生生不息_生生不息的痛

  大前天京城大风,在风中穿行了一天到家,腿在细细密密的痛,像有石粒掉入蚌中,又像一只蚂蚁在肌肉里挖隧道,一口一口地噬咬。痛感阵阵转移,蚂蚁又挖通了一条隧道吧,它是要建立一系列蚁族的地铁吗,打造京城地铁的迷你版吗?

  忽然想起内经里面说,要是痛感在转移,可能是风邪,飘飘忽忽,捉摸不定的风邪。细细回想,什么时候被恶风吹到,落下这毛病?翻来覆去,也想不出半点蛛丝马迹,或者历史的尘埃已经被洗涤一空。

  天气预报说今天有雨,临出门带上一个塑料袋,一遍装湿淋淋的伞,不至于在拥挤的地铁上弄湿路人甲乙丙丁的衣服。出门,暗暗的阴,沉沉的冷,雨气被凝固在空气中,扭扭捏捏故意作态不肯往下掉,最后彼此汲汲营营,终于有几颗雨滴稳不住脚步,跌落了下来。这是故意折磨人的天气,死也不会死个痛快,打雨伞吧,就算撑着伞走上一两公里,也不够湿。把雨伞装入包里吧,冰冰凉的雨滴凋落在脸上,又觉得极其不舒服。

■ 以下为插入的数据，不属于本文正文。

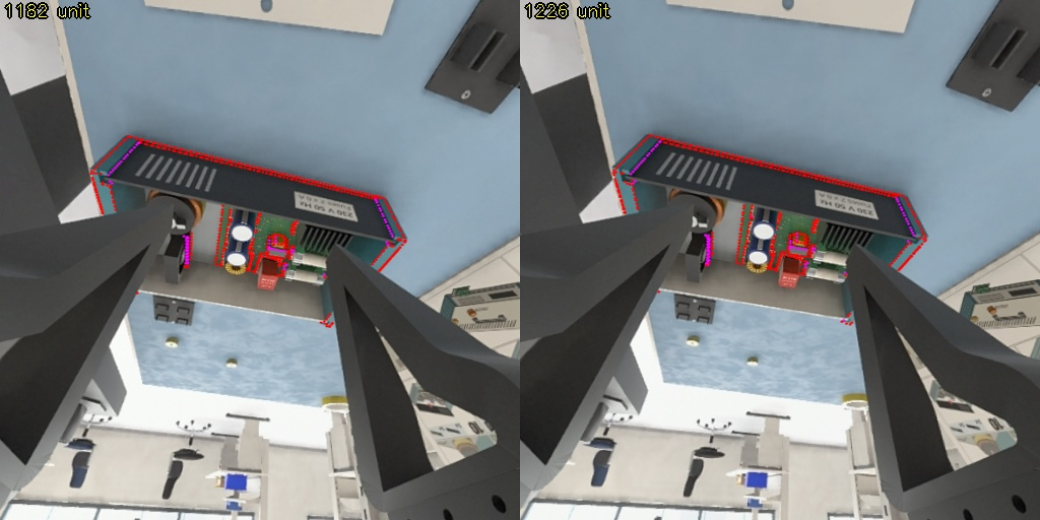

  腿愈发疼,像猫在抓,发挥金牛座的优良品质,隐忍着若无其事地走,走得趾高气扬,气宇轩昂。击打痛处,疼痛似乎有所缓解,看来以痛止痛以毒攻毒的方法很是美妙。雨天疼,就是名正言顺的,因为这是有历史可以追溯,如果不是刚到北方的头几年,秉着初生牛犊的气势,整个冬天都不穿保暖内衣,就是年幼无知时背着行囊从灵山飞奔而下造成的损伤。

  回到家中,踢掉鞋子,换上睡衣,打开音乐,做上佳肴,可是一点也不能忘却疼。想起Sam曾寄过来很多备用药,翻箱倒柜,却只找到红花油和云南白药。有时候想,要是以后有一天天天在家里坐着,当个坐家,也是好的。起码可以死个痛块,不用继续忍受被侵蚀的痛苦。

  想归想,蚂蚁依然自顾自地欢乐,偶尔停工休息,能感觉到气血在凝滞,就像常年在湿地里的石头,缝隙间的青苔已经落地生根,众横交错地生生不息。真的很想把它卸下来,用刷子刷刷,再放到消毒水里泡泡,最后在烈日下暴晒几天,然后组装回去。若真能那样,多美好~嗯嗯,现在就去梦中实现。